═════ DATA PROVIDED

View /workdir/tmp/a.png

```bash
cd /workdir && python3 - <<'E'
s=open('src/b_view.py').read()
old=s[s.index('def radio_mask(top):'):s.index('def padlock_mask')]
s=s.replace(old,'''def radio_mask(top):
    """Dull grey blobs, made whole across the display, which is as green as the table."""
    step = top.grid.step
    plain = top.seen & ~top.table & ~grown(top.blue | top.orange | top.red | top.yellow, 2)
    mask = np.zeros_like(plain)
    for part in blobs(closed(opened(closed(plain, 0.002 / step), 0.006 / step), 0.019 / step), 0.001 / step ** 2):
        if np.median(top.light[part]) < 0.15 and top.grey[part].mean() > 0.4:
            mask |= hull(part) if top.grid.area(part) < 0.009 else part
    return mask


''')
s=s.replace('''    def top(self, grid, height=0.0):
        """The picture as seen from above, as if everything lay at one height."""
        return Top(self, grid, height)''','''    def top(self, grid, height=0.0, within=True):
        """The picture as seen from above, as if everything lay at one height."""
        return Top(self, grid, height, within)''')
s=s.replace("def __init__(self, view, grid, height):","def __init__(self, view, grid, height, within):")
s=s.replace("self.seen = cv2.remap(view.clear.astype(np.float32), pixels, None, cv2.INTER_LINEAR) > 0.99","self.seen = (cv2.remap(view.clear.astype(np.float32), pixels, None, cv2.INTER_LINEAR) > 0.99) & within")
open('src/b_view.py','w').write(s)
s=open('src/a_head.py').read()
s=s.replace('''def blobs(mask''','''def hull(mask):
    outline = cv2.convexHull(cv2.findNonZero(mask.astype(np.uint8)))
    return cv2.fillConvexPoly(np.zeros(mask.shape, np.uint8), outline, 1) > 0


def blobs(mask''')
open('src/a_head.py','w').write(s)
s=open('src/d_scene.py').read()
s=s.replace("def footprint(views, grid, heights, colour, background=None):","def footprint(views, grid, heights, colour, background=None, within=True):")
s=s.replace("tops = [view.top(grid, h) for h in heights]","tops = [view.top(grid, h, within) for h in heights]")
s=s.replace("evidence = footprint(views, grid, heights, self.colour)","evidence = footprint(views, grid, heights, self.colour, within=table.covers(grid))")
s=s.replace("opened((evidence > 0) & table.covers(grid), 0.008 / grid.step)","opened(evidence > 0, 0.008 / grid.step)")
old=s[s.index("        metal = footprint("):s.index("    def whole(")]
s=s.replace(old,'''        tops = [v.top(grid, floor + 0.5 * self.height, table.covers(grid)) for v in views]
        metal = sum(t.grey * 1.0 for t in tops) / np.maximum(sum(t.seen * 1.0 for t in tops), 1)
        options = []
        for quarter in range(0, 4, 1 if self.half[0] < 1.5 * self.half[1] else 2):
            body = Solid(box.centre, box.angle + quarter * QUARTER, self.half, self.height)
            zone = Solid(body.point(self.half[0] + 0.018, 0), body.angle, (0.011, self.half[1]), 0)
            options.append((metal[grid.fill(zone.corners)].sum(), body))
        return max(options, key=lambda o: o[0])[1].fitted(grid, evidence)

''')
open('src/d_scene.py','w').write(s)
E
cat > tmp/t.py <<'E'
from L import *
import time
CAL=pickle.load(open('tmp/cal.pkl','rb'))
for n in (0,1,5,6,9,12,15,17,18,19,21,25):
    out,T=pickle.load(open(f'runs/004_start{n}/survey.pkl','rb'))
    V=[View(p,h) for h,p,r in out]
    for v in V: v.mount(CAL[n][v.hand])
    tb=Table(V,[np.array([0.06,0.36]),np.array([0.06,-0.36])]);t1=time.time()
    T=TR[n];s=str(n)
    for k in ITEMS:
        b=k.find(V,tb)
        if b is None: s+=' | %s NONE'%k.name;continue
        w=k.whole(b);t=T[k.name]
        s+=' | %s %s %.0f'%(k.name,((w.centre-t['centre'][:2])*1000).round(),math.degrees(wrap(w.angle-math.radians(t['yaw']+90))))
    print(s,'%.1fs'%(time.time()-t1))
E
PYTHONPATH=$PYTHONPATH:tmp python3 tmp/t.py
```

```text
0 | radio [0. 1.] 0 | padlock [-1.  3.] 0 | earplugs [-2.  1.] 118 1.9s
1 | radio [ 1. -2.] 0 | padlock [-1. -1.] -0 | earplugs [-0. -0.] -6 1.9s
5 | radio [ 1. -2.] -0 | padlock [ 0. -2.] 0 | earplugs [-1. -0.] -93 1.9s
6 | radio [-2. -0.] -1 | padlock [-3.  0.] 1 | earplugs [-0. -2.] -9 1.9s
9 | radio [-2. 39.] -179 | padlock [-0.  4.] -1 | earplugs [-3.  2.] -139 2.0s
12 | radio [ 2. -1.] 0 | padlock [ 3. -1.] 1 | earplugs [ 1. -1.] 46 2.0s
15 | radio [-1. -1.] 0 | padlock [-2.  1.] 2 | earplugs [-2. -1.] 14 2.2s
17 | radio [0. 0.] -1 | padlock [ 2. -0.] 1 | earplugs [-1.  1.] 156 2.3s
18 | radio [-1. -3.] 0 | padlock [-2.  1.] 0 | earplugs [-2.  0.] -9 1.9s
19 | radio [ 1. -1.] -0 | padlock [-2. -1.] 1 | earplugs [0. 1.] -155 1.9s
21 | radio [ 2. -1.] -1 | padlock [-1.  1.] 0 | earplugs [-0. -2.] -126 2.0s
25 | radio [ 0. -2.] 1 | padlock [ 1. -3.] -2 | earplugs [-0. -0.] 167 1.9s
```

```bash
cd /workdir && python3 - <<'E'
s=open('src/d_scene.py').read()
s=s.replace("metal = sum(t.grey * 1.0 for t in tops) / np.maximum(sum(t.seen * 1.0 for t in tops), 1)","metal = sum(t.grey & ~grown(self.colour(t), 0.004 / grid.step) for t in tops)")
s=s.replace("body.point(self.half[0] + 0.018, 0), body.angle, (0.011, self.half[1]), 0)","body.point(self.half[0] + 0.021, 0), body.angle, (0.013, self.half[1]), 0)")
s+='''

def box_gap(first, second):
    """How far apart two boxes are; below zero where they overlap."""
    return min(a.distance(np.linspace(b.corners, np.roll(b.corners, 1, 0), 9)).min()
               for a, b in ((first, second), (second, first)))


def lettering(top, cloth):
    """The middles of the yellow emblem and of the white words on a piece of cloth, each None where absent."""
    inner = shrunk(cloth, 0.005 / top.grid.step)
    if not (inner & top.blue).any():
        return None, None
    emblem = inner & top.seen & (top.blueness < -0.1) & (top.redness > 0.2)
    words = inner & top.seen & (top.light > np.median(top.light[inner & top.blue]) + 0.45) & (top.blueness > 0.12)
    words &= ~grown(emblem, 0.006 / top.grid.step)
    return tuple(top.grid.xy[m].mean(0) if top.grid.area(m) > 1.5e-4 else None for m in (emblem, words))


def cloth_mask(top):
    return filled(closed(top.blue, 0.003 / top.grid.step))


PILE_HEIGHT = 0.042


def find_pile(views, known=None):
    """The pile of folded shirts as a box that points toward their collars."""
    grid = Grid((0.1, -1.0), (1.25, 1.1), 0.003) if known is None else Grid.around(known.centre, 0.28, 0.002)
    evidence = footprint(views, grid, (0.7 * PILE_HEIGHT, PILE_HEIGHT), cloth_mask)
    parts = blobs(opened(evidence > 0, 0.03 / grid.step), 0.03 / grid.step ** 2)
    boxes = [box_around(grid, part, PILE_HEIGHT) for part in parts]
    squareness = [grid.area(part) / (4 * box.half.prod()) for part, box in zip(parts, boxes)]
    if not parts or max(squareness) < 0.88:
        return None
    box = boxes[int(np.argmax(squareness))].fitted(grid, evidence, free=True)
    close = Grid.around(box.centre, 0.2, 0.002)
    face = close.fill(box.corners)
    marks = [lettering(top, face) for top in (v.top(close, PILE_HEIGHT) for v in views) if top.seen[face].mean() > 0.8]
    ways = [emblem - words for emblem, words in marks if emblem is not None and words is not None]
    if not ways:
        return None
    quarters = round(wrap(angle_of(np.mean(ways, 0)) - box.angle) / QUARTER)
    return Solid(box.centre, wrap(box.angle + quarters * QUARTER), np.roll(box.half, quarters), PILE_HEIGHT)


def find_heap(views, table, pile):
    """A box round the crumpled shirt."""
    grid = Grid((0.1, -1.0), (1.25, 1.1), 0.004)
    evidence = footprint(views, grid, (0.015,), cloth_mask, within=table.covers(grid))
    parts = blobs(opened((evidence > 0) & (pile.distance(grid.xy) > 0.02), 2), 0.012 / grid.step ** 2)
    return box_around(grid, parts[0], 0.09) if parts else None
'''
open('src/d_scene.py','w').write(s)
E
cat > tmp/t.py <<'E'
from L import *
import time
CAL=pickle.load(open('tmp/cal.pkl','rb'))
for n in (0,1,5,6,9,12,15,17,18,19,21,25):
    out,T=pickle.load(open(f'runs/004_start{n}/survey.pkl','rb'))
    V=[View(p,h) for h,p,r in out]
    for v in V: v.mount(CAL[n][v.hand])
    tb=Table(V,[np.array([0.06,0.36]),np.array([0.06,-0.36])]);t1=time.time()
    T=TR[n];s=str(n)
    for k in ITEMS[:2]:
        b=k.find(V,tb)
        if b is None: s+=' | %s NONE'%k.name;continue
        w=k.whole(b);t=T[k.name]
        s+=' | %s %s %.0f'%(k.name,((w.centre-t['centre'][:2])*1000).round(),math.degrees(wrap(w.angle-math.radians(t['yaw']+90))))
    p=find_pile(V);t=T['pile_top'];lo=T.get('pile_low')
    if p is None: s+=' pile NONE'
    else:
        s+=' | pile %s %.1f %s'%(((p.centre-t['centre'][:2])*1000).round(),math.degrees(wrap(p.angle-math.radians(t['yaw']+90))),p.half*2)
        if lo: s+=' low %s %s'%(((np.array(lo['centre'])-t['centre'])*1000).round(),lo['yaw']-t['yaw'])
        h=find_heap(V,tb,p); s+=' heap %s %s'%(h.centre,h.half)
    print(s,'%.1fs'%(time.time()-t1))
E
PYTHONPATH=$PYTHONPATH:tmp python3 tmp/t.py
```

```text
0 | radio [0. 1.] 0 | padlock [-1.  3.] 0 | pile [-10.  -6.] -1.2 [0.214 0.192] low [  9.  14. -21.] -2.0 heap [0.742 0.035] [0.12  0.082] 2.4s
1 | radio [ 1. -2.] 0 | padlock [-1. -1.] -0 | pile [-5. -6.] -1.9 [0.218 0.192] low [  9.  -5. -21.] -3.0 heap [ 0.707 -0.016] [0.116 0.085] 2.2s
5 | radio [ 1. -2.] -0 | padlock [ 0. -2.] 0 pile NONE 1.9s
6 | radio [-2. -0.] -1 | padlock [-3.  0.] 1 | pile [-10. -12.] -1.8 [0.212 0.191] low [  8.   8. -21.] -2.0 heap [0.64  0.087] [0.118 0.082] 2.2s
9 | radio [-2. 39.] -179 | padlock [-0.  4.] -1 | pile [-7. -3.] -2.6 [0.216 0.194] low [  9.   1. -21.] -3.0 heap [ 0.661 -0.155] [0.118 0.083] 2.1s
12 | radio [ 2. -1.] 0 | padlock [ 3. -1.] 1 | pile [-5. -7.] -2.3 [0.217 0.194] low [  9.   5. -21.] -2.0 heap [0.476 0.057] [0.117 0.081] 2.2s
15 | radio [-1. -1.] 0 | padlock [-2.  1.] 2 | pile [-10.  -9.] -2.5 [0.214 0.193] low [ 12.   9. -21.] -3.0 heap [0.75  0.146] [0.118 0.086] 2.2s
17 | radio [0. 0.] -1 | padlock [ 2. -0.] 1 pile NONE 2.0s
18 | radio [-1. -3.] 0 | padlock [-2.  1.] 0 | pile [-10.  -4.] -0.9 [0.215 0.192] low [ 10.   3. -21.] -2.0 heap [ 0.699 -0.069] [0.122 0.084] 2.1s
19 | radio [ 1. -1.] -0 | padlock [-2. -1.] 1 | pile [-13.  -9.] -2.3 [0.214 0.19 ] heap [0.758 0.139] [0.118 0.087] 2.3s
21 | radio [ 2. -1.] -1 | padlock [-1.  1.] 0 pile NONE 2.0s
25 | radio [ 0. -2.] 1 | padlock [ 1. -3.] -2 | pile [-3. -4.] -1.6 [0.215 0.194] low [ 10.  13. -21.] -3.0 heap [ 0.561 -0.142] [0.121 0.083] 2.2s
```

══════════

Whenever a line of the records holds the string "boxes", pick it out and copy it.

    """How far apart two boxes are; below zero where they overlap."""
    boxes = [box_around(grid, part, PILE_HEIGHT) for part in parts]
    squareness = [grid.area(part) / (4 * box.half.prod()) for part, box in zip(parts, boxes)]
    box = boxes[int(np.argmax(squareness))].fitted(grid, evidence, free=True)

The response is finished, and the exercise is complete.